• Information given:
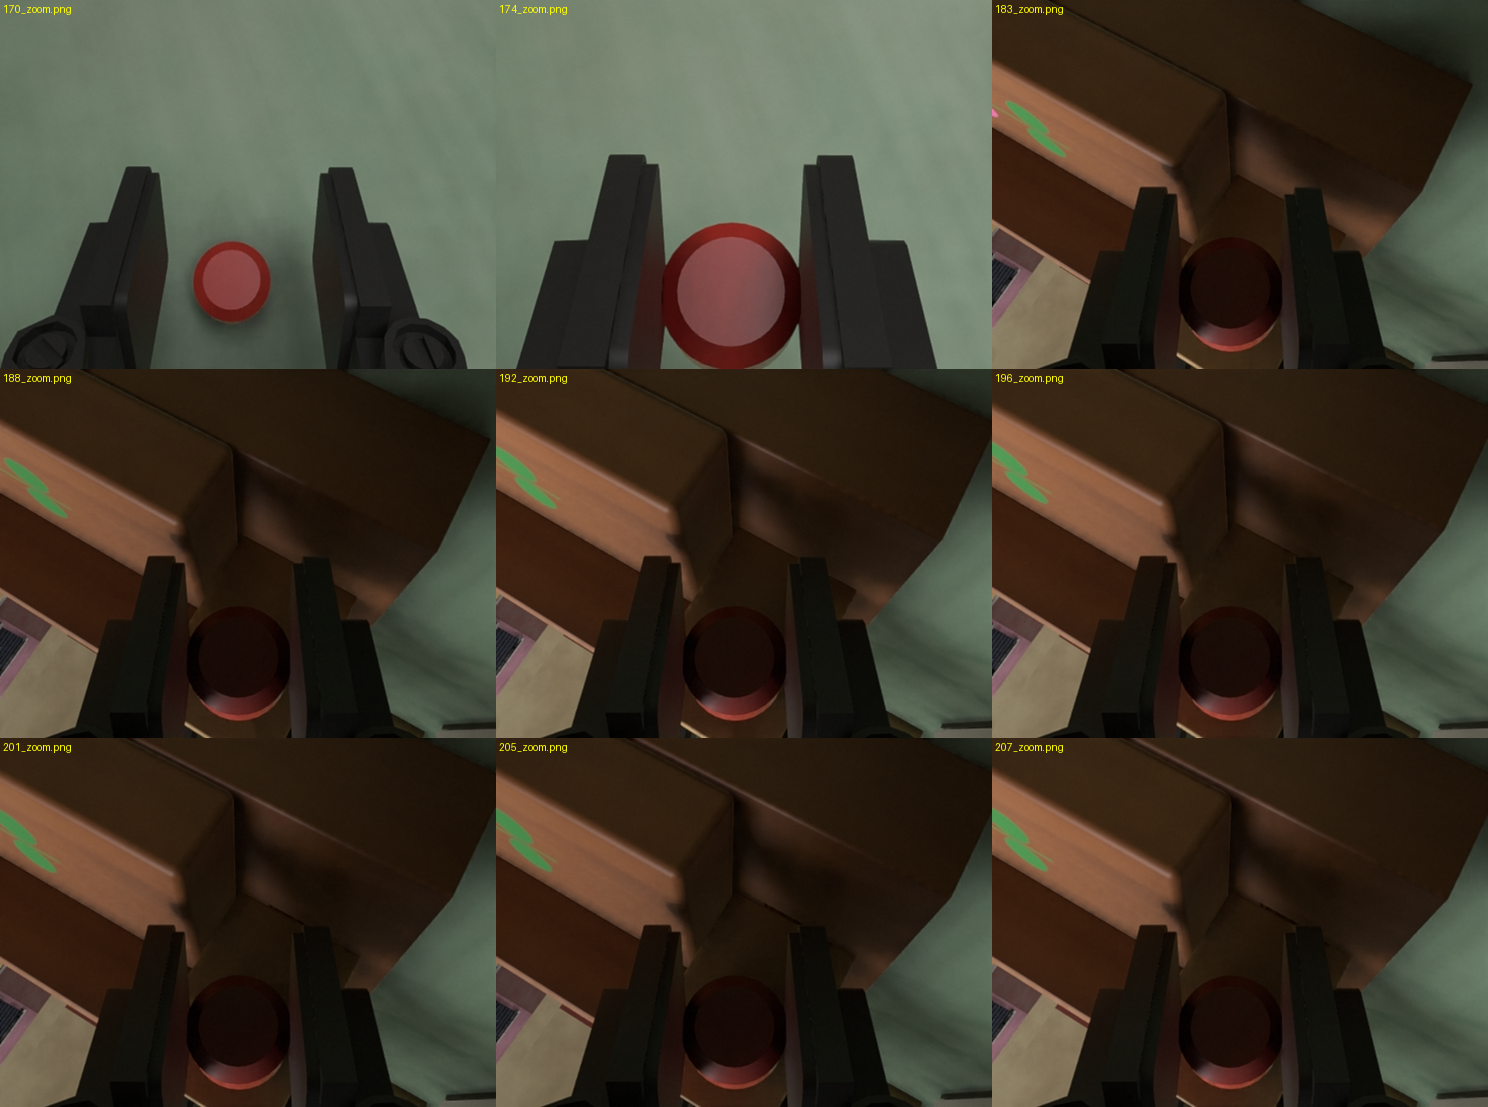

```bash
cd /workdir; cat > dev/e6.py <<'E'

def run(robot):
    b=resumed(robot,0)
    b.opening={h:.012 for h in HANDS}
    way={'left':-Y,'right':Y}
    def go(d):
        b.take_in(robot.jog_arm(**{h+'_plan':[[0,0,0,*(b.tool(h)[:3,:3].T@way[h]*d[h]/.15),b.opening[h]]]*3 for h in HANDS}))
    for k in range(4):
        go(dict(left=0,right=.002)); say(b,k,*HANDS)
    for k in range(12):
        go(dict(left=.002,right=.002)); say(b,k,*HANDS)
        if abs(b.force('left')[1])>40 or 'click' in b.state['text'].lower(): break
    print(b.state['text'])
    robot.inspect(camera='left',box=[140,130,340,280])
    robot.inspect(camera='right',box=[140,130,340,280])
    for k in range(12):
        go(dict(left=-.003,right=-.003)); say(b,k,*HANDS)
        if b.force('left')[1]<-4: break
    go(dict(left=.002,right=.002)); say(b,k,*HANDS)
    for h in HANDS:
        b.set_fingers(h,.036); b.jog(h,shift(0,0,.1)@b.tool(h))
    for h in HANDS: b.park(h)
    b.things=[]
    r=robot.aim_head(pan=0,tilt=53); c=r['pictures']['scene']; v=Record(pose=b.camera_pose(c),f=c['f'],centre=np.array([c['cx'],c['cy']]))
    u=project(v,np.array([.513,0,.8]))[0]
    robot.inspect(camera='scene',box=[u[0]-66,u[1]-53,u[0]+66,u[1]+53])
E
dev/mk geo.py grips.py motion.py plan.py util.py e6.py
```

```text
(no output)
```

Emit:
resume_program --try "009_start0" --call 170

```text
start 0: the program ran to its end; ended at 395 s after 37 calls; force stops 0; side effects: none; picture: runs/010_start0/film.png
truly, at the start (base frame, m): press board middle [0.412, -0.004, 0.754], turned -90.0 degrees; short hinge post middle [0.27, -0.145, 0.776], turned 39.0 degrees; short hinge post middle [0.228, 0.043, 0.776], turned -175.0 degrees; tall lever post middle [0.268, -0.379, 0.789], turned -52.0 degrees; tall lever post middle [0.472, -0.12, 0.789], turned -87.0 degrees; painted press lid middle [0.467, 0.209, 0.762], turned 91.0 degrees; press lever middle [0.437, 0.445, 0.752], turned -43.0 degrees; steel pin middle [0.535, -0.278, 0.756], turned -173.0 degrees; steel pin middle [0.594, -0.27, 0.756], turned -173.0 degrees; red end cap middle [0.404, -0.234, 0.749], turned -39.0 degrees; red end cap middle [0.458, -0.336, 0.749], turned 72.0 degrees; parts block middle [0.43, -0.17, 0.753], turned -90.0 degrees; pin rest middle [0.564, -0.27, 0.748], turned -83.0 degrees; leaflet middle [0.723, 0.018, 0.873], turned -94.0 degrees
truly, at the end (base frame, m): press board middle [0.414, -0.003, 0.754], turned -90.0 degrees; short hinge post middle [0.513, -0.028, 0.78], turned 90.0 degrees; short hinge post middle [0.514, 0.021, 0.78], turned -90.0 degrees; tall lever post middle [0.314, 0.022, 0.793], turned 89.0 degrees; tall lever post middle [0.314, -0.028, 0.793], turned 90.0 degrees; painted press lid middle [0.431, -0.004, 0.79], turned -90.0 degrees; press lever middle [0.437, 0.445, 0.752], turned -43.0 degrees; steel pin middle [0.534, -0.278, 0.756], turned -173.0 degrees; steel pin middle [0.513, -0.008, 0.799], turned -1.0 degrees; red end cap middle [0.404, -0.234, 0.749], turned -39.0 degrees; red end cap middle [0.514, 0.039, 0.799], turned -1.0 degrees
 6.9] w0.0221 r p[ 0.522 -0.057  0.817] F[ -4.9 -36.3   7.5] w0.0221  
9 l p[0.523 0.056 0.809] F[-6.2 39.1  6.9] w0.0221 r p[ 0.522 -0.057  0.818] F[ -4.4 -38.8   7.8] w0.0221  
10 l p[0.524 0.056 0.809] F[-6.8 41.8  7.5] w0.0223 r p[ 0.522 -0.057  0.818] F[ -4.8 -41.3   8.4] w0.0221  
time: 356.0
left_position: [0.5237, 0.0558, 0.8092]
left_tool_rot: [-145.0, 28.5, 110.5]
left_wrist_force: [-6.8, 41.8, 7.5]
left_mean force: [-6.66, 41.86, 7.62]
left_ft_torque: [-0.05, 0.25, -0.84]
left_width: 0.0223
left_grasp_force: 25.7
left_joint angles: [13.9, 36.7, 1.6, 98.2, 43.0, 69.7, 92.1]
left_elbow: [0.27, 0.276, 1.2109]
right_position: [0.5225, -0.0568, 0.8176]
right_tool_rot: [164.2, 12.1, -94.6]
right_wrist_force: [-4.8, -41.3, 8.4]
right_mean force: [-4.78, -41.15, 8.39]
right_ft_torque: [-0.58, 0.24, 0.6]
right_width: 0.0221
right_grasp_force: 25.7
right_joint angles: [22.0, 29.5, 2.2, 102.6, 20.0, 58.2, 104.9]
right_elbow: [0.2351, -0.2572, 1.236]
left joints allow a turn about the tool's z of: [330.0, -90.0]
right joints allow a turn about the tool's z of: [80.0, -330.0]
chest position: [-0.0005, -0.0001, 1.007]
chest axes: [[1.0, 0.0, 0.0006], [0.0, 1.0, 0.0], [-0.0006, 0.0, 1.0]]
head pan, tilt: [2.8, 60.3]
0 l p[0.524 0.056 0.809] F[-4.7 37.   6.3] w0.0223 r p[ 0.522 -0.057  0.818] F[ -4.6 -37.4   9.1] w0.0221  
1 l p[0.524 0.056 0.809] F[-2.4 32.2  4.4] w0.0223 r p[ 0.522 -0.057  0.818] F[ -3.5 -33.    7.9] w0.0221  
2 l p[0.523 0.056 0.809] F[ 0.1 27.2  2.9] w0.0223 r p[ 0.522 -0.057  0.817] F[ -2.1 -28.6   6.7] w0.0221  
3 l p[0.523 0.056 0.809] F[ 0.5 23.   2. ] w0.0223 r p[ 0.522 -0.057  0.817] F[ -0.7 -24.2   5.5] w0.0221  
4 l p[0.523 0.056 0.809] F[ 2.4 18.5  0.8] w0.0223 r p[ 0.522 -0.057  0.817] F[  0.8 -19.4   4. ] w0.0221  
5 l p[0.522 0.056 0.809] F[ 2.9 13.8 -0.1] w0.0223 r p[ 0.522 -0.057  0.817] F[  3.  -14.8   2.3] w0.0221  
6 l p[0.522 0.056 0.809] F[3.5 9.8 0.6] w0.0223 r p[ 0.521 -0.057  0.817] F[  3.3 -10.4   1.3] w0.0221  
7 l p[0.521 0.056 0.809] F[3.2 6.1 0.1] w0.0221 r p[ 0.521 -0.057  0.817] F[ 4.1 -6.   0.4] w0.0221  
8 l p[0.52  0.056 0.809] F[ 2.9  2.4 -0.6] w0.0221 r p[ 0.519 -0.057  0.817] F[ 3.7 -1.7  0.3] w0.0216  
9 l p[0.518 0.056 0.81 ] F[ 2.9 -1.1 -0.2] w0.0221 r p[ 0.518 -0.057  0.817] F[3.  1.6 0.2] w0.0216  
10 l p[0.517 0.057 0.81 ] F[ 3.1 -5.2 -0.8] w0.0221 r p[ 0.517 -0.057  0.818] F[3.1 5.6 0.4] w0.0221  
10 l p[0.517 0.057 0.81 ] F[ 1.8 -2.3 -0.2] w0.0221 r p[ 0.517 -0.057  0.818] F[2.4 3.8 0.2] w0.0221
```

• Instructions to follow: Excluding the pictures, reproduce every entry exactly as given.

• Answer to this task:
```bash
cd /workdir; cat > dev/e6.py <<'E'

def run(robot):
    b=resumed(robot,0)
    b.opening={h:.012 for h in HANDS}
    way={'left':-Y,'right':Y}
    def go(d):
        b.take_in(robot.jog_arm(**{h+'_plan':[[0,0,0,*(b.tool(h)[:3,:3].T@way[h]*d[h]/.15),b.opening[h]]]*3 for h in HANDS}))
    for k in range(4):
        go(dict(left=0,right=.002)); say(b,k,*HANDS)
    for k in range(12):
        go(dict(left=.002,right=.002)); say(b,k,*HANDS)
        if abs(b.force('left')[1])>40 or 'click' in b.state['text'].lower(): break
    print(b.state['text'])
    robot.inspect(camera='left',box=[140,130,340,280])
    robot.inspect(camera='right',box=[140,130,340,280])
    for k in range(12):
        go(dict(left=-.003,right=-.003)); say(b,k,*HANDS)
        if b.force('left')[1]<-4: break
    go(dict(left=.002,right=.002)); say(b,k,*HANDS)
    for h in HANDS:
        b.set_fingers(h,.036); b.jog(h,shift(0,0,.1)@b.tool(h))
    for h in HANDS: b.park(h)
    b.things=[]
    r=robot.aim_head(pan=0,tilt=53); c=r['pictures']['scene']; v=Record(pose=b.camera_pose(c),f=c['f'],centre=np.array([c['cx'],c['cy']]))
    u=project(v,np.array([.513,0,.8]))[0]
    robot.inspect(camera='scene',box=[u[0]-66,u[1]-53,u[0]+66,u[1]+53])
E
dev/mk geo.py grips.py motion.py plan.py util.py e6.py
```

```text
(no output)
```

Emit:
resume_program --try "009_start0" --call 170

```text
start 0: the program ran to its end; ended at 395 s after 37 calls; force stops 0; side effects: none; picture: runs/010_start0/film.png
truly, at the start (base frame, m): press board middle [0.412, -0.004, 0.754], turned -90.0 degrees; short hinge post middle [0.27, -0.145, 0.776], turned 39.0 degrees; short hinge post middle [0.228, 0.043, 0.776], turned -175.0 degrees; tall lever post middle [0.268, -0.379, 0.789], turned -52.0 degrees; tall lever post middle [0.472, -0.12, 0.789], turned -87.0 degrees; painted press lid middle [0.467, 0.209, 0.762], turned 91.0 degrees; press lever middle [0.437, 0.445, 0.752], turned -43.0 degrees; steel pin middle [0.535, -0.278, 0.756], turned -173.0 degrees; steel pin middle [0.594, -0.27, 0.756], turned -173.0 degrees; red end cap middle [0.404, -0.234, 0.749], turned -39.0 degrees; red end cap middle [0.458, -0.336, 0.749], turned 72.0 degrees; parts block middle [0.43, -0.17, 0.753], turned -90.0 degrees; pin rest middle [0.564, -0.27, 0.748], turned -83.0 degrees; leaflet middle [0.723, 0.018, 0.873], turned -94.0 degrees
truly, at the end (base frame, m): press board middle [0.414, -0.003, 0.754], turned -90.0 degrees; short hinge post middle [0.513, -0.028, 0.78], turned 90.0 degrees; short hinge post middle [0.514, 0.021, 0.78], turned -90.0 degrees; tall lever post middle [0.314, 0.022, 0.793], turned 89.0 degrees; tall lever post middle [0.314, -0.028, 0.793], turned 90.0 degrees; painted press lid middle [0.431, -0.004, 0.79], turned -90.0 degrees; press lever middle [0.437, 0.445, 0.752], turned -43.0 degrees; steel pin middle [0.534, -0.278, 0.756], turned -173.0 degrees; steel pin middle [0.513, -0.008, 0.799], turned -1.0 degrees; red end cap middle [0.404, -0.234, 0.749], turned -39.0 degrees; red end cap middle [0.514, 0.039, 0.799], turned -1.0 degrees
 6.9] w0.0221 r p[ 0.522 -0.057  0.817] F[ -4.9 -36.3   7.5] w0.0221  
9 l p[0.523 0.056 0.809] F[-6.2 39.1  6.9] w0.0221 r p[ 0.522 -0.057  0.818] F[ -4.4 -38.8   7.8] w0.0221  
10 l p[0.524 0.056 0.809] F[-6.8 41.8  7.5] w0.0223 r p[ 0.522 -0.057  0.818] F[ -4.8 -41.3   8.4] w0.0221  
time: 356.0
left_position: [0.5237, 0.0558, 0.8092]
left_tool_rot: [-145.0, 28.5, 110.5]
left_wrist_force: [-6.8, 41.8, 7.5]
left_mean force: [-6.66, 41.86, 7.62]
left_ft_torque: [-0.05, 0.25, -0.84]
left_width: 0.0223
left_grasp_force: 25.7
left_joint angles: [13.9, 36.7, 1.6, 98.2, 43.0, 69.7, 92.1]
left_elbow: [0.27, 0.276, 1.2109]
right_position: [0.5225, -0.0568, 0.8176]
right_tool_rot: [164.2, 12.1, -94.6]
right_wrist_force: [-4.8, -41.3, 8.4]
right_mean force: [-4.78, -41.15, 8.39]
right_ft_torque: [-0.58, 0.24, 0.6]
right_width: 0.0221
right_grasp_force: 25.7
right_joint angles: [22.0, 29.5, 2.2, 102.6, 20.0, 58.2, 104.9]
right_elbow: [0.2351, -0.2572, 1.236]
left joints allow a turn about the tool's z of: [330.0, -90.0]
right joints allow a turn about the tool's z of: [80.0, -330.0]
chest position: [-0.0005, -0.0001, 1.007]
chest axes: [[1.0, 0.0, 0.0006], [0.0, 1.0, 0.0], [-0.0006, 0.0, 1.0]]
head pan, tilt: [2.8, 60.3]
0 l p[0.524 0.056 0.809] F[-4.7 37.   6.3] w0.0223 r p[ 0.522 -0.057  0.818] F[ -4.6 -37.4   9.1] w0.0221  
1 l p[0.524 0.056 0.809] F[-2.4 32.2  4.4] w0.0223 r p[ 0.522 -0.057  0.818] F[ -3.5 -33.    7.9] w0.0221  
2 l p[0.523 0.056 0.809] F[ 0.1 27.2  2.9] w0.0223 r p[ 0.522 -0.057  0.817] F[ -2.1 -28.6   6.7] w0.0221  
3 l p[0.523 0.056 0.809] F[ 0.5 23.   2. ] w0.0223 r p[ 0.522 -0.057  0.817] F[ -0.7 -24.2   5.5] w0.0221  
4 l p[0.523 0.056 0.809] F[ 2.4 18.5  0.8] w0.0223 r p[ 0.522 -0.057  0.817] F[  0.8 -19.4   4. ] w0.0221  
5 l p[0.522 0.056 0.809] F[ 2.9 13.8 -0.1] w0.0223 r p[ 0.522 -0.057  0.817] F[  3.  -14.8   2.3] w0.0221  
6 l p[0.522 0.056 0.809] F[3.5 9.8 0.6] w0.0223 r p[ 0.521 -0.057  0.817] F[  3.3 -10.4   1.3] w0.0221  
7 l p[0.521 0.056 0.809] F[3.2 6.1 0.1] w0.0221 r p[ 0.521 -0.057  0.817] F[ 4.1 -6.   0.4] w0.0221  
8 l p[0.52  0.056 0.809] F[ 2.9  2.4 -0.6] w0.0221 r p[ 0.519 -0.057  0.817] F[ 3.7 -1.7  0.3] w0.0216  
9 l p[0.518 0.056 0.81 ] F[ 2.9 -1.1 -0.2] w0.0221 r p[ 0.518 -0.057  0.817] F[3.  1.6 0.2] w0.0216  
10 l p[0.517 0.057 0.81 ] F[ 3.1 -5.2 -0.8] w0.0221 r p[ 0.517 -0.057  0.818] F[3.1 5.6 0.4] w0.0221  
10 l p[0.517 0.057 0.81 ] F[ 1.8 -2.3 -0.2] w0.0221 r p[ 0.517 -0.057  0.818] F[2.4 3.8 0.2] w0.0221
```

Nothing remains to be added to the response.